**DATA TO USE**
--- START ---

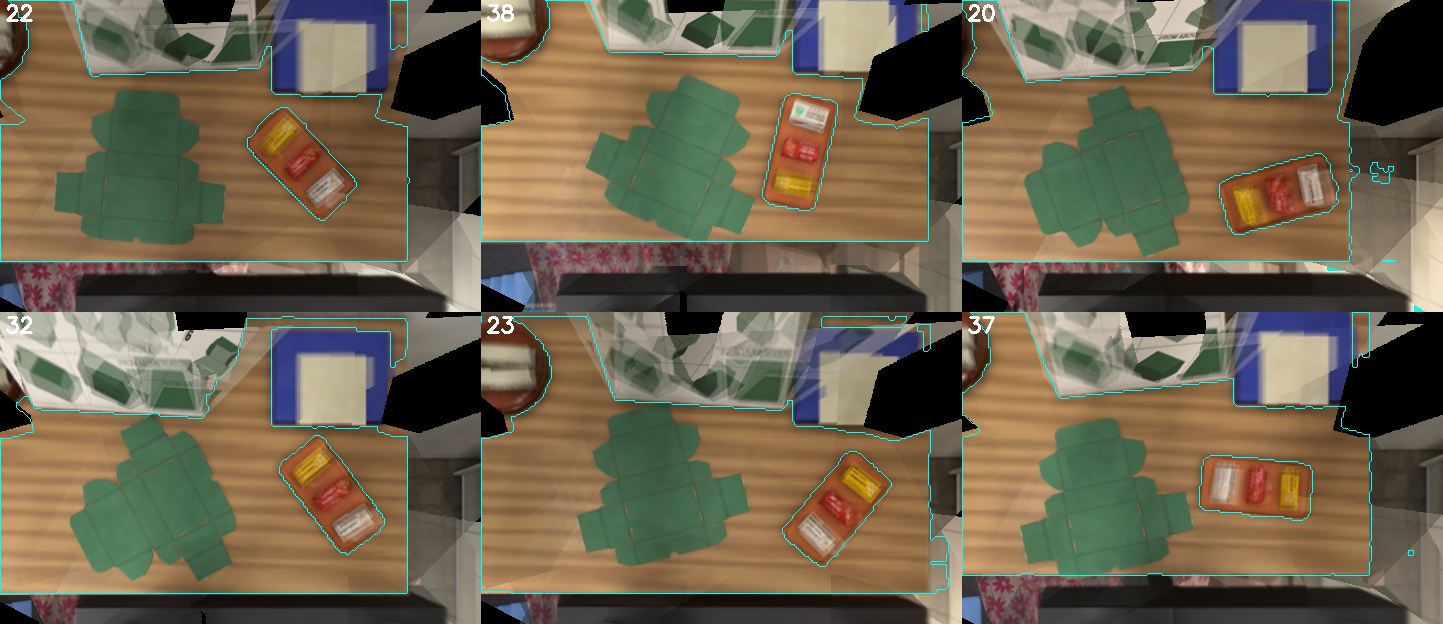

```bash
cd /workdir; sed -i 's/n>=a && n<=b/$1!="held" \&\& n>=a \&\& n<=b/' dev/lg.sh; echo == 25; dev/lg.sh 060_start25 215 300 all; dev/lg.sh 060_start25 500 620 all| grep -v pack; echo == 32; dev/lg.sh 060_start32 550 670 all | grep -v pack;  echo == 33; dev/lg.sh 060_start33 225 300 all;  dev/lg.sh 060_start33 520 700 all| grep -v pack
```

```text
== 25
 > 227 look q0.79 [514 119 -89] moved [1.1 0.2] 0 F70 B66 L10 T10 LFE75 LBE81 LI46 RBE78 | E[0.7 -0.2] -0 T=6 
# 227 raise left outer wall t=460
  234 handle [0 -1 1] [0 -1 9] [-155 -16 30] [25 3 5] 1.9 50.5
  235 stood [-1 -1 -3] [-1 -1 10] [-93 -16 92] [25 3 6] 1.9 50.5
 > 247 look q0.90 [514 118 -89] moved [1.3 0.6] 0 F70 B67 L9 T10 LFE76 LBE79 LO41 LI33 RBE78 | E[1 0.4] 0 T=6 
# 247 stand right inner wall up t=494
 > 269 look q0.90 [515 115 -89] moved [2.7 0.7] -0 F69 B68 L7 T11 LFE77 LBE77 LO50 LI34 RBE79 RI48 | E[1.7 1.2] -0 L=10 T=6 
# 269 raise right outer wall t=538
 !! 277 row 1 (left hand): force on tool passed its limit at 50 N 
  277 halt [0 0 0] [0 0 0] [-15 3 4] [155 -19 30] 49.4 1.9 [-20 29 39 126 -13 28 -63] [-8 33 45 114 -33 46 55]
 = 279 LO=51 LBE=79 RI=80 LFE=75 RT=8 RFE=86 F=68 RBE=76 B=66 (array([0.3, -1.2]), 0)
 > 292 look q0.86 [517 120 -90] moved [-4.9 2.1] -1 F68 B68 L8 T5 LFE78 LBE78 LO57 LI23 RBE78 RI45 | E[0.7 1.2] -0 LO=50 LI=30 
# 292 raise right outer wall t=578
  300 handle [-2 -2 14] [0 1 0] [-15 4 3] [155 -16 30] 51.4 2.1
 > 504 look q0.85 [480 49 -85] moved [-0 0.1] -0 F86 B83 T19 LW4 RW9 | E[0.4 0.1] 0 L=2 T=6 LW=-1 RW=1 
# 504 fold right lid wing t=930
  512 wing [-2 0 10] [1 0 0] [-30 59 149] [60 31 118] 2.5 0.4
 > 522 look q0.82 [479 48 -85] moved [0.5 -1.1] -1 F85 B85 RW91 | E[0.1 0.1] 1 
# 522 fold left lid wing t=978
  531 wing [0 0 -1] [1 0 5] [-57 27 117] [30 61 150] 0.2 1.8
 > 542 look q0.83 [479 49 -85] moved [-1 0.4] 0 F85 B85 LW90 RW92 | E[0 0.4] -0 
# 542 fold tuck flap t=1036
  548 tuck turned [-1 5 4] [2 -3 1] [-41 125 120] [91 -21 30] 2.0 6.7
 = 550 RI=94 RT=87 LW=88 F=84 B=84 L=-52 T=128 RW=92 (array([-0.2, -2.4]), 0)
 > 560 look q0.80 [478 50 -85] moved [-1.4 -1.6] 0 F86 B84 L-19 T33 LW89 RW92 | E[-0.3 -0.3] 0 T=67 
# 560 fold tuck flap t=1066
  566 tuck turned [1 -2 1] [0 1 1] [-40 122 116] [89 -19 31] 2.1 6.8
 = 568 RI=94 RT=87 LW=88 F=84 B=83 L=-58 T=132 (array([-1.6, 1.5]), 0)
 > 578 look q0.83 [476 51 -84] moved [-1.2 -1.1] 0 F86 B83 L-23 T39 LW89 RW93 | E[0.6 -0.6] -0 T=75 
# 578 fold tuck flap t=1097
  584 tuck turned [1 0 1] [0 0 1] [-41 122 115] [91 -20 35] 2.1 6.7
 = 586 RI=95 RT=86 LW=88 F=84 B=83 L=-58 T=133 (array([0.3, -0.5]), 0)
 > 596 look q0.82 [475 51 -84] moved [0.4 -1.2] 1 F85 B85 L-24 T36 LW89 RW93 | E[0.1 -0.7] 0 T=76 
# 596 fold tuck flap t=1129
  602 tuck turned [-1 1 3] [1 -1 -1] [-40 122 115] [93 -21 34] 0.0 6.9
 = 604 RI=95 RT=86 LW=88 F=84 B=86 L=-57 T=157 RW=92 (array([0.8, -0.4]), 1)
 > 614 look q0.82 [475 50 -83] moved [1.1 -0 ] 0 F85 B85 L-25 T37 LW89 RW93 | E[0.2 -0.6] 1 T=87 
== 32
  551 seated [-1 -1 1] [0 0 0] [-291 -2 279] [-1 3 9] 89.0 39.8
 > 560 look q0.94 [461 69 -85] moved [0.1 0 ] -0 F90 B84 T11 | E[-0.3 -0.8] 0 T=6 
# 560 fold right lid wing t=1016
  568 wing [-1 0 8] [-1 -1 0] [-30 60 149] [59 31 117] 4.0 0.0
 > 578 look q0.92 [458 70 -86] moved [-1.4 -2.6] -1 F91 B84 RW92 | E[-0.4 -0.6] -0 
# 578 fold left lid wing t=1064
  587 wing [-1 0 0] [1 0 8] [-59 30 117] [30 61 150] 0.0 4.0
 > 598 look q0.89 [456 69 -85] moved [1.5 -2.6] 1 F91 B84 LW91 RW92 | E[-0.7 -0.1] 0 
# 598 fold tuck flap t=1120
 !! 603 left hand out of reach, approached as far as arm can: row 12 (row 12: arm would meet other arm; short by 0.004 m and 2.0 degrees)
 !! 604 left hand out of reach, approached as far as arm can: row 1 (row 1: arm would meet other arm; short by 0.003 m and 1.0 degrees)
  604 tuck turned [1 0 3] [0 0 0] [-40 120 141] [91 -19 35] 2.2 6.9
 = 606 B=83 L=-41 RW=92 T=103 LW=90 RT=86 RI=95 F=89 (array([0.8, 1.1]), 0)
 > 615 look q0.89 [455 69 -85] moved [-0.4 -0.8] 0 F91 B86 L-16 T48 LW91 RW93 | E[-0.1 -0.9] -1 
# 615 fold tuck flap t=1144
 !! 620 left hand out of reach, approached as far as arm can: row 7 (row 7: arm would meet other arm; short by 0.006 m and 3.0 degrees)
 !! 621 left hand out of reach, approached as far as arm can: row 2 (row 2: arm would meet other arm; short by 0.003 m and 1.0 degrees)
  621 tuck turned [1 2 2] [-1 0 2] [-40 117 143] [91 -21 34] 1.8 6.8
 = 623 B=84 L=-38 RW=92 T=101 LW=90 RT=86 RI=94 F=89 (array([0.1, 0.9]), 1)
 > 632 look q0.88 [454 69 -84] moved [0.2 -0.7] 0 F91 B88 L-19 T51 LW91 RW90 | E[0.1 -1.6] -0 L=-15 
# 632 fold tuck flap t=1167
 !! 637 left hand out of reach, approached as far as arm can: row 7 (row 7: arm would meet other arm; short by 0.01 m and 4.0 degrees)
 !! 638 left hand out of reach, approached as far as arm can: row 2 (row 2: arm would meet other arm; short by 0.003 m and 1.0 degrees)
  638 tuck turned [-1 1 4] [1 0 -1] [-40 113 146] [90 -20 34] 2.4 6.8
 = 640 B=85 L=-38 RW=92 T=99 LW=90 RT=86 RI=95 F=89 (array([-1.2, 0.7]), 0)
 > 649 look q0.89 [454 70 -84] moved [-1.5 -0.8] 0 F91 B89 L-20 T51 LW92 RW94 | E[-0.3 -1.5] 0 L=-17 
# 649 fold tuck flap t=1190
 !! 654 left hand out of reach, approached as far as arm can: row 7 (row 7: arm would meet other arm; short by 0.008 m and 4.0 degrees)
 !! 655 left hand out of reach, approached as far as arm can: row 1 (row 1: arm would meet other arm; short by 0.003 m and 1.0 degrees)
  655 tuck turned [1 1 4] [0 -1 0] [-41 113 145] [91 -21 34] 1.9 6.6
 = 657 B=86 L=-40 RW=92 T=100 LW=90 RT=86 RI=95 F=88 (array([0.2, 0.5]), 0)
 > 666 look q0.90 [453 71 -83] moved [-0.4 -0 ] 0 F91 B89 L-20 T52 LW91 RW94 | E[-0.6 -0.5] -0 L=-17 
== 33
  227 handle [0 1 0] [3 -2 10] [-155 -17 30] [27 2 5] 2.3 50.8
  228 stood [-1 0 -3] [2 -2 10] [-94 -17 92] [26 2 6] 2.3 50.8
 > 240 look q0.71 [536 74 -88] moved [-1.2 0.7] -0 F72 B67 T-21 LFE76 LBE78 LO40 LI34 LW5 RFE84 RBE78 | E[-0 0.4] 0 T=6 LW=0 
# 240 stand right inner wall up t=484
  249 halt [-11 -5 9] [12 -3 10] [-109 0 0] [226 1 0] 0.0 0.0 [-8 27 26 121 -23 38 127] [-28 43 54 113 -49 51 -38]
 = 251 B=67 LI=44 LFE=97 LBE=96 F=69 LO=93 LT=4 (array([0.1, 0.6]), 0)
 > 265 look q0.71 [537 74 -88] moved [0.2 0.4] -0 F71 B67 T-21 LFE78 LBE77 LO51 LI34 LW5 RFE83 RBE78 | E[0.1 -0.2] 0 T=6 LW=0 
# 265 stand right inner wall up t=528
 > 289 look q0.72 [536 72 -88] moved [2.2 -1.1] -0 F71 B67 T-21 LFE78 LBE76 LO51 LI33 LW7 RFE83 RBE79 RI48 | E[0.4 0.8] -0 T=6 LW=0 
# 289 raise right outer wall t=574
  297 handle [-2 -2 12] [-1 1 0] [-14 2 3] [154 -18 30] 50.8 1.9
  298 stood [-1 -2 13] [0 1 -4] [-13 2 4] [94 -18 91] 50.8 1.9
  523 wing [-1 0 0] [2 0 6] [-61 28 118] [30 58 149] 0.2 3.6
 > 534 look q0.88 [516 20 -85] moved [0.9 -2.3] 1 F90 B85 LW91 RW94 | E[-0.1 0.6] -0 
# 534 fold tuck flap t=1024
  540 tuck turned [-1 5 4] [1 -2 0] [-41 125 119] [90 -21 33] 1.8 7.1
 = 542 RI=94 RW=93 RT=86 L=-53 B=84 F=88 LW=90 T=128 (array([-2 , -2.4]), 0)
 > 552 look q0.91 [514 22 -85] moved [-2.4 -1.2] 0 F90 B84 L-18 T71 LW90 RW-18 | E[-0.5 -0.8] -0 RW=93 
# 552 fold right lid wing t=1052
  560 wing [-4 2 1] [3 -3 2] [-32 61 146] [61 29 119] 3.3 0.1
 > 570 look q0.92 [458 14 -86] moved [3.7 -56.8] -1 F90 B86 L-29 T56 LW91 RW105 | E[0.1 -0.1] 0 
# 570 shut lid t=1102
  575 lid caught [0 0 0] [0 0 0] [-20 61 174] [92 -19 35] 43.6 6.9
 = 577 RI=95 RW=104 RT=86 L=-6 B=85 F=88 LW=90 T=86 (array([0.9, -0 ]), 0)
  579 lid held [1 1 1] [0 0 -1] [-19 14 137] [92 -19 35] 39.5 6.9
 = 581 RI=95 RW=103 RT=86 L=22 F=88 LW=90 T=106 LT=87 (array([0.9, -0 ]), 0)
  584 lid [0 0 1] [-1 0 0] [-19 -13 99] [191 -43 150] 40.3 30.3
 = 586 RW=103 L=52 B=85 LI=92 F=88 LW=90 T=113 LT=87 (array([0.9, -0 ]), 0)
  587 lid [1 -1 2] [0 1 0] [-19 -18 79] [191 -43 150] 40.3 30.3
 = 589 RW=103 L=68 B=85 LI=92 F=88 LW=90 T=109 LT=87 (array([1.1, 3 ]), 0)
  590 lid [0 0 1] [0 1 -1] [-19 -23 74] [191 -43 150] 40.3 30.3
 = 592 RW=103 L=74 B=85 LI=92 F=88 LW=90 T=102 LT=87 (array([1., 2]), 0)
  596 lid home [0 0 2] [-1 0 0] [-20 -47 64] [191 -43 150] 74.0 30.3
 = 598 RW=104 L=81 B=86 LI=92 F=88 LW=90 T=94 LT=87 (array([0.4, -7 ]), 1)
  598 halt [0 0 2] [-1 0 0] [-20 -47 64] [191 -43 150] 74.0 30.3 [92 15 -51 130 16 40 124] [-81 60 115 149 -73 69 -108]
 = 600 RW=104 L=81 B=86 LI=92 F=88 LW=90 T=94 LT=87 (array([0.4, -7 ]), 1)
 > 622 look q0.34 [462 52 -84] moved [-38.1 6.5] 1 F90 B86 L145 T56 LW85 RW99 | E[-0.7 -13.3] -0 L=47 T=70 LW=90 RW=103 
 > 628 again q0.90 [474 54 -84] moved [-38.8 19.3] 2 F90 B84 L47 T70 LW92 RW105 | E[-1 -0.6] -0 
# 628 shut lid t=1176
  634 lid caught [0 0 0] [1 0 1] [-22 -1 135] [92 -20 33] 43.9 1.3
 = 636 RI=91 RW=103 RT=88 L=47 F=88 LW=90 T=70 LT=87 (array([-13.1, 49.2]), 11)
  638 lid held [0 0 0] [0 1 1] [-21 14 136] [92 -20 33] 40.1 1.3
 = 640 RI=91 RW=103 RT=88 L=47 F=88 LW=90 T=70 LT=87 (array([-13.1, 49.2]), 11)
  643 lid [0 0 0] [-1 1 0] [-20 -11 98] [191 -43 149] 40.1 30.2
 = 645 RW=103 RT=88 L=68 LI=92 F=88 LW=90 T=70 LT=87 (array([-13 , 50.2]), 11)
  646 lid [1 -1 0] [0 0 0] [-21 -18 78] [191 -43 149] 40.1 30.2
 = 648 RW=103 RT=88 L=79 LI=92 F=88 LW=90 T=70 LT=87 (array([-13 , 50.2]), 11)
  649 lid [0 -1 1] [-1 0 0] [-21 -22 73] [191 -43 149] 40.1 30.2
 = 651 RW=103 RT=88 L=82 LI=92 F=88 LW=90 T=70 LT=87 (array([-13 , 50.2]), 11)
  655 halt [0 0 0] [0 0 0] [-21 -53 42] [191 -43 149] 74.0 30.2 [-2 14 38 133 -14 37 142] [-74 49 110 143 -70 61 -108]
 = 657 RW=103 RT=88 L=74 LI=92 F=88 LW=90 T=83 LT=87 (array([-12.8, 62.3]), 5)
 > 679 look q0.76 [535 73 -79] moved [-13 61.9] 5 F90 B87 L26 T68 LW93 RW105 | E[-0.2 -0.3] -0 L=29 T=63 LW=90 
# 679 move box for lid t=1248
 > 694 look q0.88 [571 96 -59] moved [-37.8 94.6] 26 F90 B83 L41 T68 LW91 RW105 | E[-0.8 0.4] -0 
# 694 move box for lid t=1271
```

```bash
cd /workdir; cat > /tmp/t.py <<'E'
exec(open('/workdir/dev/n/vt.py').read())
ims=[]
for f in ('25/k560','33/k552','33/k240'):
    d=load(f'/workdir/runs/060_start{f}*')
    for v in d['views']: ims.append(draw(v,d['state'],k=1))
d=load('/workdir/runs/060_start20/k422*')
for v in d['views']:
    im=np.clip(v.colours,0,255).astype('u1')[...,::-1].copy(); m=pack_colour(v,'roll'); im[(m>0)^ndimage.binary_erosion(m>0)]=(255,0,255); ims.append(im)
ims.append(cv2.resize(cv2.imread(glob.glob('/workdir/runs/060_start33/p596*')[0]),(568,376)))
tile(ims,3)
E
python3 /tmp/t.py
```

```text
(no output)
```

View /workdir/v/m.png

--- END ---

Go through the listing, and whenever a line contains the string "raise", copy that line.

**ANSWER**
# 227 raise left outer wall t=460
# 269 raise right outer wall t=538
# 292 raise right outer wall t=578
# 289 raise right outer wall t=574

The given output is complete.